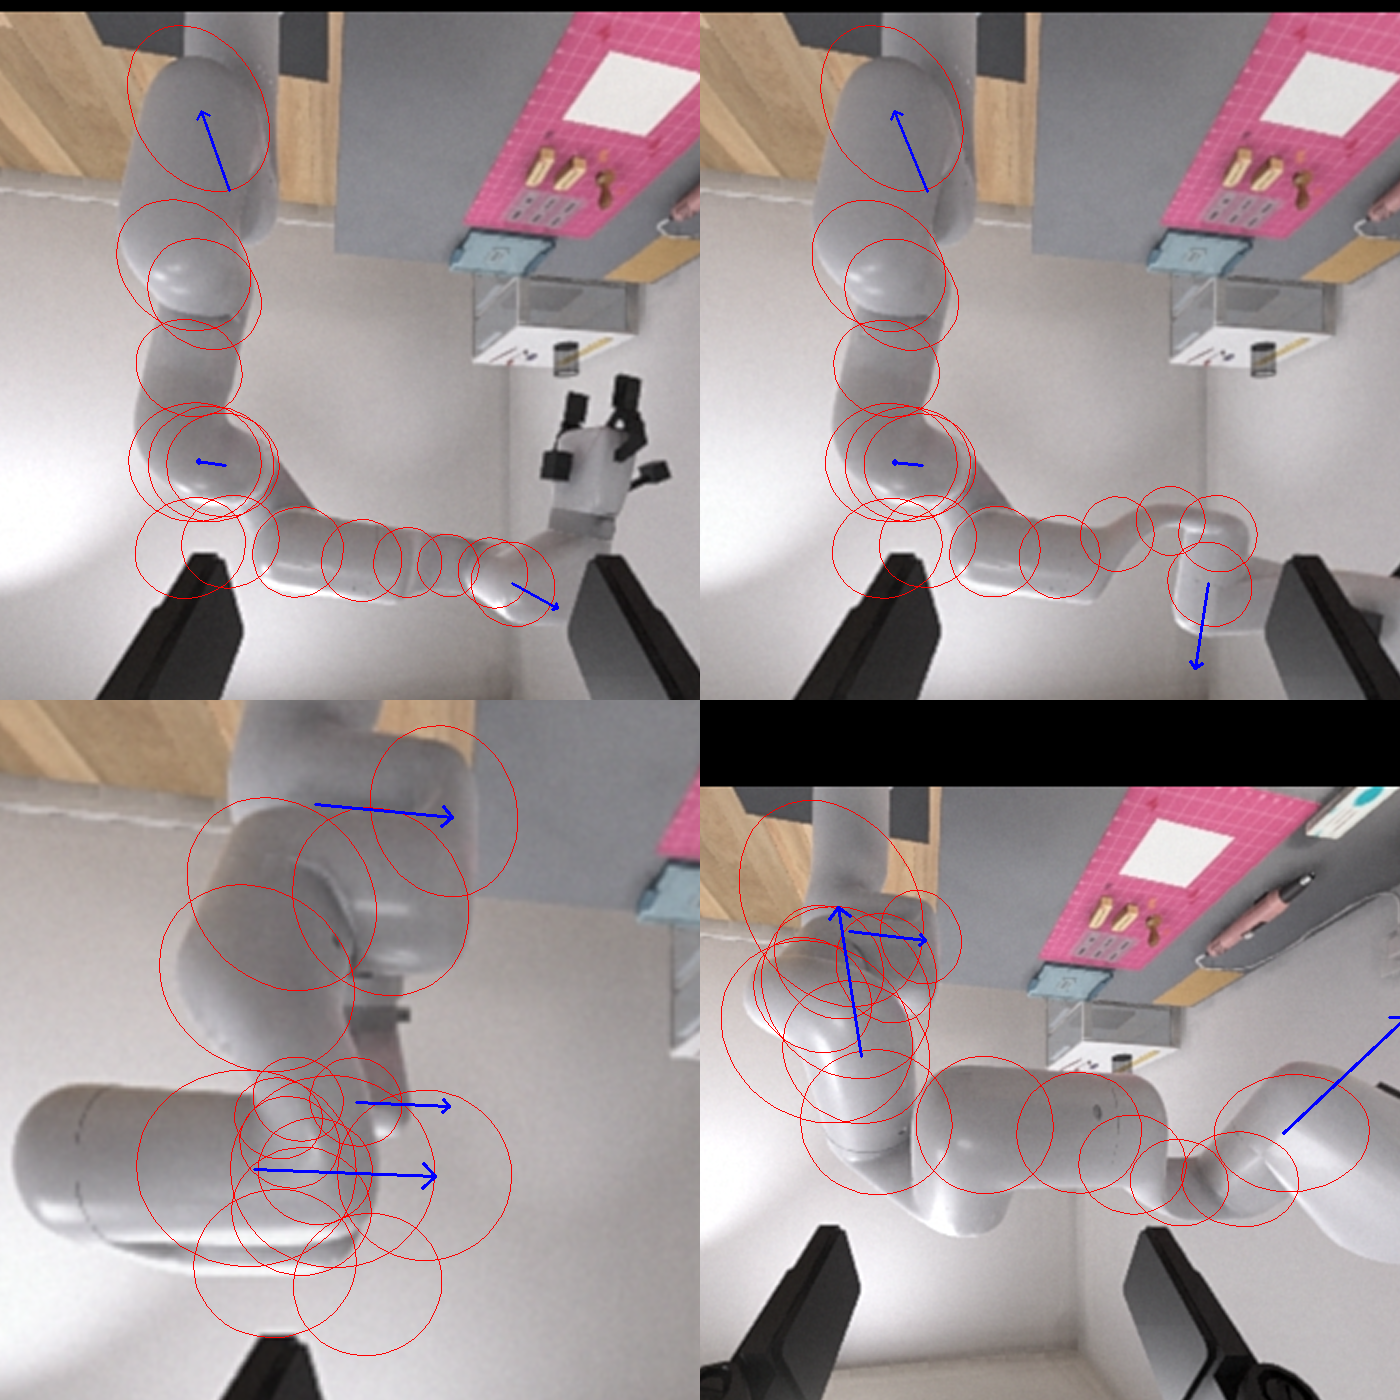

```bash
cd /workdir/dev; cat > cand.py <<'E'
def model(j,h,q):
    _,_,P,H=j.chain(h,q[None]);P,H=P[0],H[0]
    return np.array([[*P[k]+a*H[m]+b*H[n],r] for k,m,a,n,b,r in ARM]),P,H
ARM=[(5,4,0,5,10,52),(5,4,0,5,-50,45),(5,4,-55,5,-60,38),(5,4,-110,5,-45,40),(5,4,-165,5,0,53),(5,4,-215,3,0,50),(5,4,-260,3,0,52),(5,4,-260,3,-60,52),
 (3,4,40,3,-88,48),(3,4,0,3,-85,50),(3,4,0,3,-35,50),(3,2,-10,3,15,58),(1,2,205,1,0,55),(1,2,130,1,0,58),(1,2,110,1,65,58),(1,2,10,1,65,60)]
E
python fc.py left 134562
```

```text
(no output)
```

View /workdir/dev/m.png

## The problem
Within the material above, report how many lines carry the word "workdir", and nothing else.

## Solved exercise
2